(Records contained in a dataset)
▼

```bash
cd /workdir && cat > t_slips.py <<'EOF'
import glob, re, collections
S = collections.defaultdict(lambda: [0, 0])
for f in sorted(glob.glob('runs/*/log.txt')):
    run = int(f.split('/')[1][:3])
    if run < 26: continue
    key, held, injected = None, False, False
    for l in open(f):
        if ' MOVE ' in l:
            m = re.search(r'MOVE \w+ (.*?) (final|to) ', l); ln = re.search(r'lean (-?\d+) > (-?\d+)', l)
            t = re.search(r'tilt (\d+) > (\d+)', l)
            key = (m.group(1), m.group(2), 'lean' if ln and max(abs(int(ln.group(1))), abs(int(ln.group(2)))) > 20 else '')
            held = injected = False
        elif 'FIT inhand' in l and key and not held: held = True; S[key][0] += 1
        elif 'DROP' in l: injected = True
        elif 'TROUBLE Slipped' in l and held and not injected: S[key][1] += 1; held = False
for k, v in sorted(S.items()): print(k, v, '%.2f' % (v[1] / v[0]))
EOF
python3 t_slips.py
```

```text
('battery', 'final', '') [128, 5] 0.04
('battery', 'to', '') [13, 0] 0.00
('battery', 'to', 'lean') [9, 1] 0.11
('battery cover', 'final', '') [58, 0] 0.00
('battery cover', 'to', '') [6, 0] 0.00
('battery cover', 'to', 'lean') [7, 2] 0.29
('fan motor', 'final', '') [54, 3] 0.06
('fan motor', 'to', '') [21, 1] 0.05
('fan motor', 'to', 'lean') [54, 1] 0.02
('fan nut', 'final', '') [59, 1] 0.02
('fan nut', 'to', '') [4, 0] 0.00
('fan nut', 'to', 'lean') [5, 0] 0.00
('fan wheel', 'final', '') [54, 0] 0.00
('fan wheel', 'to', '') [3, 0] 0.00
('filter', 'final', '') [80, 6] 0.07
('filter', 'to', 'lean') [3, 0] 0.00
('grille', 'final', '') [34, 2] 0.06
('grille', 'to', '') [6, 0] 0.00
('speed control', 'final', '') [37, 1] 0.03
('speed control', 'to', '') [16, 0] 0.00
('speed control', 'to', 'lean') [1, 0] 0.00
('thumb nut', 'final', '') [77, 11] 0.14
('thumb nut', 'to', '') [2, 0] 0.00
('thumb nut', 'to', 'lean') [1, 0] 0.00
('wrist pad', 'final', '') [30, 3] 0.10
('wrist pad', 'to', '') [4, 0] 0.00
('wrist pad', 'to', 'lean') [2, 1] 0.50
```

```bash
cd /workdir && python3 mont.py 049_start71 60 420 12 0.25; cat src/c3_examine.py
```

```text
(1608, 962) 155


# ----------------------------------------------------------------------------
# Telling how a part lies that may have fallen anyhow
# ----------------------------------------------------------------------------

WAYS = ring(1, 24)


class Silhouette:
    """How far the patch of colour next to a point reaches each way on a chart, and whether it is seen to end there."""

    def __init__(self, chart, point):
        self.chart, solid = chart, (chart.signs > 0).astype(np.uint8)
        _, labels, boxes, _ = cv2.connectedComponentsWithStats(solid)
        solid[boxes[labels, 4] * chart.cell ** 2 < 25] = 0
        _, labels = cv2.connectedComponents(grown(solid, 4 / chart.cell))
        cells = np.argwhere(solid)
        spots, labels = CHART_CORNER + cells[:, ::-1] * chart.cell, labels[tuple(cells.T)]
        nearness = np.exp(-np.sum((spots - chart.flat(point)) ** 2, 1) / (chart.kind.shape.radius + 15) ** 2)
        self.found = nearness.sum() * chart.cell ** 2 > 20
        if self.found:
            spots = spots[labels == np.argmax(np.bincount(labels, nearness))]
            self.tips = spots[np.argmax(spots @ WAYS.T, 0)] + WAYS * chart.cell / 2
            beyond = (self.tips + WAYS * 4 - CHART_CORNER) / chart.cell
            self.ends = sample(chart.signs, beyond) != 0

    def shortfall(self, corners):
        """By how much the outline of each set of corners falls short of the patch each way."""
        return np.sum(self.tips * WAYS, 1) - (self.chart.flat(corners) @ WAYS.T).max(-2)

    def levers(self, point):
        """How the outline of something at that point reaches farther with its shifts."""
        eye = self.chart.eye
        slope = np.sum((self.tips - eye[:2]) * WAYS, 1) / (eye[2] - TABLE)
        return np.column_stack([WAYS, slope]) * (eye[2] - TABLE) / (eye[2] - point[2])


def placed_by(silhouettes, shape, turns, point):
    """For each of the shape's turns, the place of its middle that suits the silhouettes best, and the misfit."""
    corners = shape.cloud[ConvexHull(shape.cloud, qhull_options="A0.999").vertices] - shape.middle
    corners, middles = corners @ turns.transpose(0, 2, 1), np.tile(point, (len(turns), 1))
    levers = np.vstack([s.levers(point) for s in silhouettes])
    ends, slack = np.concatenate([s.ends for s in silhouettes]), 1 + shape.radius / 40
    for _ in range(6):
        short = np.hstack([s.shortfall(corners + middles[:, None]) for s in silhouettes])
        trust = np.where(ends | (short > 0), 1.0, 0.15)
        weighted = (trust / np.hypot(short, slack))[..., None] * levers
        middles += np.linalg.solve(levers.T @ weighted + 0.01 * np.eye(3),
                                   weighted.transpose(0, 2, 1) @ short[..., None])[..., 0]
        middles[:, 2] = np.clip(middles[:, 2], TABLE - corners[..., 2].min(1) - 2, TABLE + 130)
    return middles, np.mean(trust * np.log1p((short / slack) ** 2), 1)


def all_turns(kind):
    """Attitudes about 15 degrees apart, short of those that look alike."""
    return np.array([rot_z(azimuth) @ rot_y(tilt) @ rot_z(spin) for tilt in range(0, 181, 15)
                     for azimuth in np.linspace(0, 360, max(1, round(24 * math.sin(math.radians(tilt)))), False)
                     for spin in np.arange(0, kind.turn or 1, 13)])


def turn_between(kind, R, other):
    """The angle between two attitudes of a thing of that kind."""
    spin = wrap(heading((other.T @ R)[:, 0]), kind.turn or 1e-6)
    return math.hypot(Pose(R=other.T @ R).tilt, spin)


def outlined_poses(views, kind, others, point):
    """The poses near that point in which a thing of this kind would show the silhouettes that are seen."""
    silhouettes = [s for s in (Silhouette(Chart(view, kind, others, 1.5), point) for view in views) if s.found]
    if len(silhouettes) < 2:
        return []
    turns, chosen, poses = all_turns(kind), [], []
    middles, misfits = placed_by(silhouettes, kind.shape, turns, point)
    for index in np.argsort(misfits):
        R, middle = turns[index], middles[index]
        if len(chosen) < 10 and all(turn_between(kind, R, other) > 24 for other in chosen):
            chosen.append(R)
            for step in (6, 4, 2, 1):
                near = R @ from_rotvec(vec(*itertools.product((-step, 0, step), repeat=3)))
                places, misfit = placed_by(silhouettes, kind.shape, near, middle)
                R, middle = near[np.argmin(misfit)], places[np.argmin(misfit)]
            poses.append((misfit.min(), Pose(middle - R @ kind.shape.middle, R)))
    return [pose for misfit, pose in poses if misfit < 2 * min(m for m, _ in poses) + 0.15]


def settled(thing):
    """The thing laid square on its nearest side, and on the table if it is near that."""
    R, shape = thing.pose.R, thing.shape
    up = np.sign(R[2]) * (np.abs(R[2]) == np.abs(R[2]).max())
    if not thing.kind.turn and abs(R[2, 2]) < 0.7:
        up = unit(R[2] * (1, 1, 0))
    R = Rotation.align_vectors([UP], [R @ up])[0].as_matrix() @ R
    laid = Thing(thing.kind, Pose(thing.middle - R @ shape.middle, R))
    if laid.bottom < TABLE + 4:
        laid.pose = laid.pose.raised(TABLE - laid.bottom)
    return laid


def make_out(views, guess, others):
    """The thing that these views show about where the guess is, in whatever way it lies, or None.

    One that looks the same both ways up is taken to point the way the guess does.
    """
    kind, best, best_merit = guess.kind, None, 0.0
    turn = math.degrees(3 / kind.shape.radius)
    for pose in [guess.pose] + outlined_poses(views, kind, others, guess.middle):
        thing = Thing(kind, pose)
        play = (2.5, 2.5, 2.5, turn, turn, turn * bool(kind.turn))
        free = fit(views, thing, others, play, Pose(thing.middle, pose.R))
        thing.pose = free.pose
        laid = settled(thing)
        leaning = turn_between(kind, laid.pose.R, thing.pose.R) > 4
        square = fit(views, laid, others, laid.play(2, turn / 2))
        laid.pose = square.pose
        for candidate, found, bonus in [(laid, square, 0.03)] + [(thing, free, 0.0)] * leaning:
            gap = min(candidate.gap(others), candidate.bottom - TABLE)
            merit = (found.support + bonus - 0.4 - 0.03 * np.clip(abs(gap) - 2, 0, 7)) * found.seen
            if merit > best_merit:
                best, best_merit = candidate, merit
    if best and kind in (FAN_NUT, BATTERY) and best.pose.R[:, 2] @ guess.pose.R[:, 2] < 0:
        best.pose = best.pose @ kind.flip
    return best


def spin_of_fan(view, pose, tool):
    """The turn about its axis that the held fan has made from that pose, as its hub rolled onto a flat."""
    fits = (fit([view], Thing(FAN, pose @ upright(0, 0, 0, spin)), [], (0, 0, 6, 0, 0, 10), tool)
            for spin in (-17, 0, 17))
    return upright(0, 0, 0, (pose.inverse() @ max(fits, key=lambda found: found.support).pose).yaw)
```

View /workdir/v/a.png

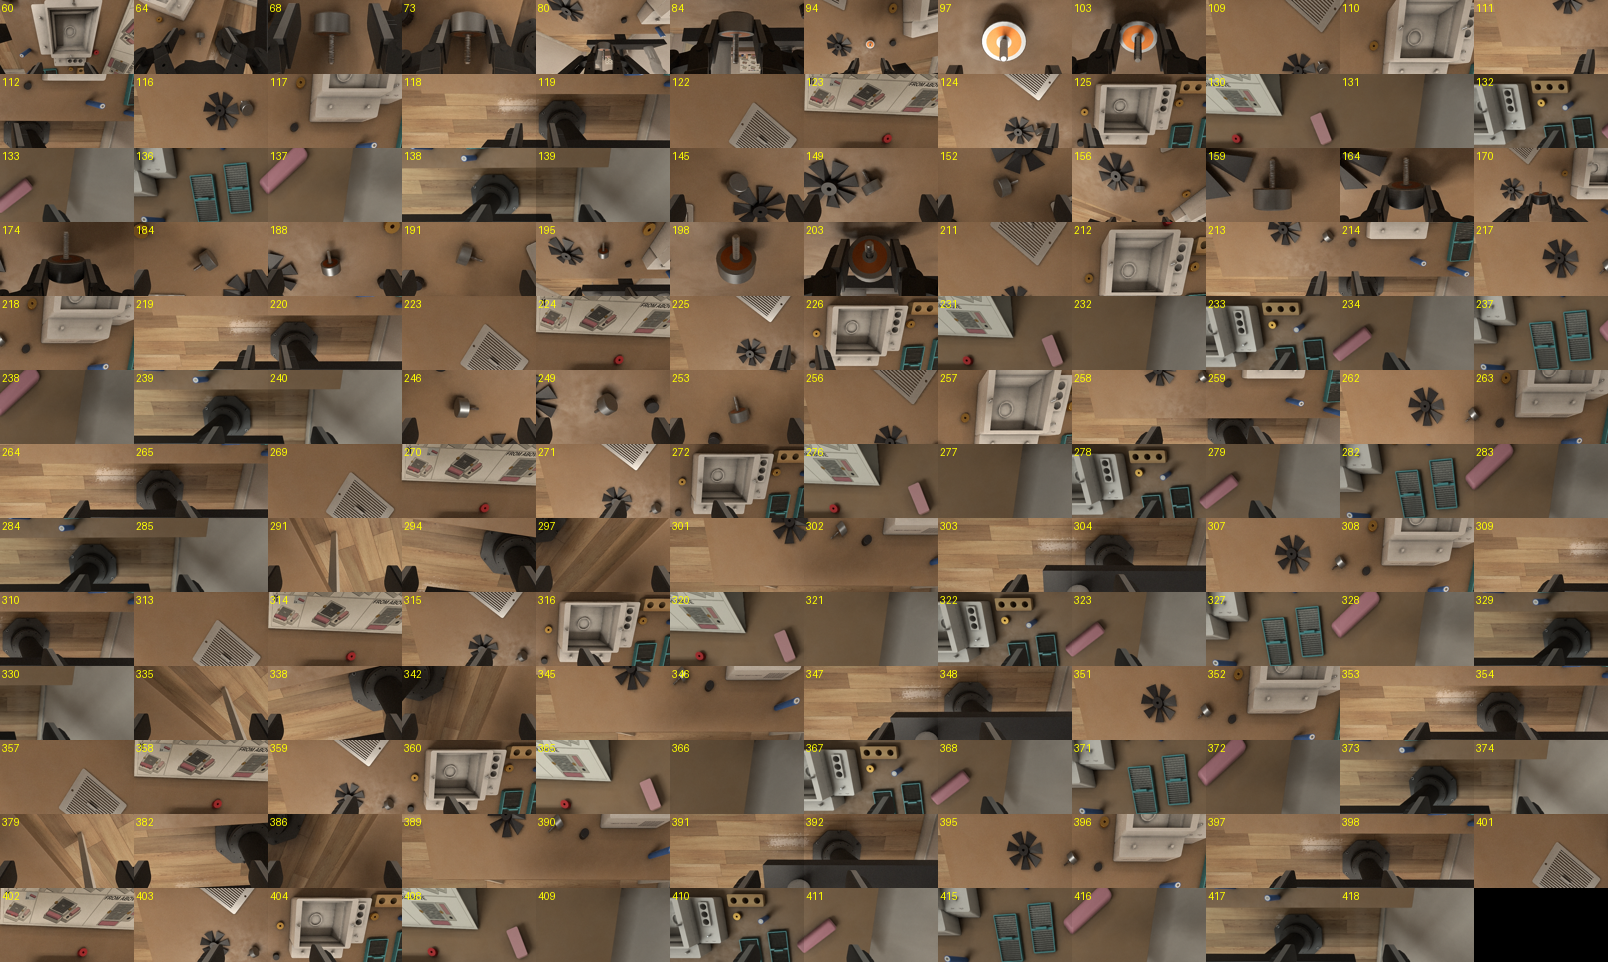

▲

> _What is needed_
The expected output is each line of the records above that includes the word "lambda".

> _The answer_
S = collections.defaultdict(lambda: [0, 0])
    return upright(0, 0, 0, (pose.inverse() @ max(fits, key=lambda found: found.support).pose).yaw)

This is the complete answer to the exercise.